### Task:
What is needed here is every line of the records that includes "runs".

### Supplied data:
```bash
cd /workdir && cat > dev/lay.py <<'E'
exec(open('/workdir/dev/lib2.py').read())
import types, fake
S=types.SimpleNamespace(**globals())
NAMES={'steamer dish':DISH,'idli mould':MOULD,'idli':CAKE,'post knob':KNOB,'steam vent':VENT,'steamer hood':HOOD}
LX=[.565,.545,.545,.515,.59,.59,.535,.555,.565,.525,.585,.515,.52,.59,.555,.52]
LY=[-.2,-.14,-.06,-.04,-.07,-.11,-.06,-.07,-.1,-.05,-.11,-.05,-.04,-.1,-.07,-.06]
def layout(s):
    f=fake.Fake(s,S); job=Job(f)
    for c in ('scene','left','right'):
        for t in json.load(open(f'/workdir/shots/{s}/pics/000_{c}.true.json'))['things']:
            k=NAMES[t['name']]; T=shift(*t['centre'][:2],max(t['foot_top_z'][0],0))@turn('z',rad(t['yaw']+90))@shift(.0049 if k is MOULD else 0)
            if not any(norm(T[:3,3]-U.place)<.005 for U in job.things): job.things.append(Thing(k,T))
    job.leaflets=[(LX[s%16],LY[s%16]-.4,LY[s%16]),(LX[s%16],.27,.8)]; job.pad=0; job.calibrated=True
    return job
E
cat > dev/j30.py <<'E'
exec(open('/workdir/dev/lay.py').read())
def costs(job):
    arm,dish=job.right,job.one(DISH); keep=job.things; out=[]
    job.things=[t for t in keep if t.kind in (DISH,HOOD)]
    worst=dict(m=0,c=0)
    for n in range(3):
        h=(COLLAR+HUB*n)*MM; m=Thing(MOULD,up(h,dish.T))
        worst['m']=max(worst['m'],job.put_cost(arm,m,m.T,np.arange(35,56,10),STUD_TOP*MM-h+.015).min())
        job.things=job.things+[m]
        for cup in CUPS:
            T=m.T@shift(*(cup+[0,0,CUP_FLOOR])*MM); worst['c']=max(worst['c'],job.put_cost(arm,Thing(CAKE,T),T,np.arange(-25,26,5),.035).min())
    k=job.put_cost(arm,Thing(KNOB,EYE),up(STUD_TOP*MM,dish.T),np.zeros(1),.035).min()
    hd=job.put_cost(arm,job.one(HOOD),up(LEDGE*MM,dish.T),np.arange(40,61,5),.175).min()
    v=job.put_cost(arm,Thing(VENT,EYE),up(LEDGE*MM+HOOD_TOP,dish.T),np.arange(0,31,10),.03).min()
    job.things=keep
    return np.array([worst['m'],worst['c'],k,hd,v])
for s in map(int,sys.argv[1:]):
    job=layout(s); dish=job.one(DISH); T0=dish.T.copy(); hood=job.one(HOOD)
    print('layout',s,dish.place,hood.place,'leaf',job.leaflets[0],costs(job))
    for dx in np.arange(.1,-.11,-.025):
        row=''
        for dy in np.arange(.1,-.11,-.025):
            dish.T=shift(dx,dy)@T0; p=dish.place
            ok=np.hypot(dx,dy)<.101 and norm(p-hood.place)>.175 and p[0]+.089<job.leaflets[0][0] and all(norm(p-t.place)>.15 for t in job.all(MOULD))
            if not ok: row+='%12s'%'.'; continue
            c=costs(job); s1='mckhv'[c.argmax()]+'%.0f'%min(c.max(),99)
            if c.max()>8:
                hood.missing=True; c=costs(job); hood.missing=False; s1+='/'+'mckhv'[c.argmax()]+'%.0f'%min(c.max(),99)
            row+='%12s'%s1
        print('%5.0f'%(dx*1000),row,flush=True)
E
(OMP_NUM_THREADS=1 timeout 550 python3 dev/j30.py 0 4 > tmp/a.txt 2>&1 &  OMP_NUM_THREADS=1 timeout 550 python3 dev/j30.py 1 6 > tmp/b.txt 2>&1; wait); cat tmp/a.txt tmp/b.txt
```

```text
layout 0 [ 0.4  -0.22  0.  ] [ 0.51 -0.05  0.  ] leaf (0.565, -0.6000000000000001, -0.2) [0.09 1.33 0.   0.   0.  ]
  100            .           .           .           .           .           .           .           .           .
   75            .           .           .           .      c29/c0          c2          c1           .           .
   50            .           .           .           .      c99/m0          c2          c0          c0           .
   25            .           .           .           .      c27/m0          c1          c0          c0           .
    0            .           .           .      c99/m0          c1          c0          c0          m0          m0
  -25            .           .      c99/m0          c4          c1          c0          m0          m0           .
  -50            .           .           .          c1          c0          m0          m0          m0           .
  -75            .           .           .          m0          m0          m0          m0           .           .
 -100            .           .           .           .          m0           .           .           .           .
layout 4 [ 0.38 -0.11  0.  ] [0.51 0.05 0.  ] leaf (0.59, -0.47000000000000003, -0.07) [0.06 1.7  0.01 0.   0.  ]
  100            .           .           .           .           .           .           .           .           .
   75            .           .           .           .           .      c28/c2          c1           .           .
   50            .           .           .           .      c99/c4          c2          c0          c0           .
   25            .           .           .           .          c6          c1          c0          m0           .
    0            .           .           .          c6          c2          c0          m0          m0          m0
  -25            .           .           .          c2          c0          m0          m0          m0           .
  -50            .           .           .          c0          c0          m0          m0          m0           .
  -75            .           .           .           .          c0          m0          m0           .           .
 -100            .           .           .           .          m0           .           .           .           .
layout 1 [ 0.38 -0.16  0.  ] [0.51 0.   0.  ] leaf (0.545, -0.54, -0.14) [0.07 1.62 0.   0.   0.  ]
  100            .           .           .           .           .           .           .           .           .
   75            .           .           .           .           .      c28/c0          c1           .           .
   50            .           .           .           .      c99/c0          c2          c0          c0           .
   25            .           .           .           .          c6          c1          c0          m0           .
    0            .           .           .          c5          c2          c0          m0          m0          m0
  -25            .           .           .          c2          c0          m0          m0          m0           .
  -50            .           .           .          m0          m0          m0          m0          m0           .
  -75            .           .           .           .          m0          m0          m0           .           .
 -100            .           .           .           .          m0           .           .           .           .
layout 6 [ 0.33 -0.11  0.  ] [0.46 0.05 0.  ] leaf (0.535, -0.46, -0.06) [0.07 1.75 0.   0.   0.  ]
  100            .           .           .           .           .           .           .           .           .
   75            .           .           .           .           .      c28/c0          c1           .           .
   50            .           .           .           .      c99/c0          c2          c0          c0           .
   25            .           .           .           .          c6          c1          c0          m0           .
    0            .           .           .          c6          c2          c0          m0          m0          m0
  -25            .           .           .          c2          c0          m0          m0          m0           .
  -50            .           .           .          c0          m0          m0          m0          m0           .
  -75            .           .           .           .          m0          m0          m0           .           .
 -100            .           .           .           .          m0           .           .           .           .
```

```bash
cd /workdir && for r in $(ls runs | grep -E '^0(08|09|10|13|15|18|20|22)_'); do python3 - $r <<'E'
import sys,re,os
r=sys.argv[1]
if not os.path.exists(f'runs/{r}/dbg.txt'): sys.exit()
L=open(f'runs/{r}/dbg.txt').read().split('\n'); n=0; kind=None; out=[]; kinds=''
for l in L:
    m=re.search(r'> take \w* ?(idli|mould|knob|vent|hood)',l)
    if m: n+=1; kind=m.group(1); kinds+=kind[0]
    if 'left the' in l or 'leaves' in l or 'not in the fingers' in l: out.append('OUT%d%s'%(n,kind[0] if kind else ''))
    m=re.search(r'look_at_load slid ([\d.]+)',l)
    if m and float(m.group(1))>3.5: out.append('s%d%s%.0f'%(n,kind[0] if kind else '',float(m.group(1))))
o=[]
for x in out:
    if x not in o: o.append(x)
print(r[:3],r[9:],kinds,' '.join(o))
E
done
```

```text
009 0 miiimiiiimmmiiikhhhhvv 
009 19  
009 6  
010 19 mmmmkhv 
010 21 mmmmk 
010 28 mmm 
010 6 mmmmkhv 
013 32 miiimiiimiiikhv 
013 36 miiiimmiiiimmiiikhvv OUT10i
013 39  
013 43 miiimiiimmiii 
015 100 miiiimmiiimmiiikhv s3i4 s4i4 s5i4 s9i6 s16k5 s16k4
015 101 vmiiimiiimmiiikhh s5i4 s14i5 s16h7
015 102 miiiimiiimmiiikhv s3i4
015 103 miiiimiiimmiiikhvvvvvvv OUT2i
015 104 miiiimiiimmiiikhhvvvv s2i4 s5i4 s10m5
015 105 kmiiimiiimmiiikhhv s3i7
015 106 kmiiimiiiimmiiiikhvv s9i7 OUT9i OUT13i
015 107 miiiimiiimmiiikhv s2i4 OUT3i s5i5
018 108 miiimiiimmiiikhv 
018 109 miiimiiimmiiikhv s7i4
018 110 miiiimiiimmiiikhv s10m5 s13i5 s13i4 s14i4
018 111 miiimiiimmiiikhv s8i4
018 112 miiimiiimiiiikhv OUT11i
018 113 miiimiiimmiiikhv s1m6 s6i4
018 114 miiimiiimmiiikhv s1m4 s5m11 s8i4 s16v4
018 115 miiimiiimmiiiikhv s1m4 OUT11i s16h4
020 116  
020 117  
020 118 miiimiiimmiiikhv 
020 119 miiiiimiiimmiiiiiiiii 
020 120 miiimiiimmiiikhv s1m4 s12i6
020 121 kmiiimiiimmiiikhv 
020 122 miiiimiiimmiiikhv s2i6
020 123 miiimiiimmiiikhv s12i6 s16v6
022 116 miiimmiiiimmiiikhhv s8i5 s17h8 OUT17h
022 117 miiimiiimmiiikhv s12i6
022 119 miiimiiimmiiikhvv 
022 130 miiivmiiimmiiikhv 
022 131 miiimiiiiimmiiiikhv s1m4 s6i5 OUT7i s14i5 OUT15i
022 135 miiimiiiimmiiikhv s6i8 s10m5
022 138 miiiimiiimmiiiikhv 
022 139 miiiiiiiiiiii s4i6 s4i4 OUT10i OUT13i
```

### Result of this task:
cd /workdir && for r in $(ls runs | grep -E '^0(08|09|10|13|15|18|20|22)_'); do python3 - $r <<'E'
if not os.path.exists(f'runs/{r}/dbg.txt'): sys.exit()
L=open(f'runs/{r}/dbg.txt').read().split('\n'); n=0; kind=None; out=[]; kinds=''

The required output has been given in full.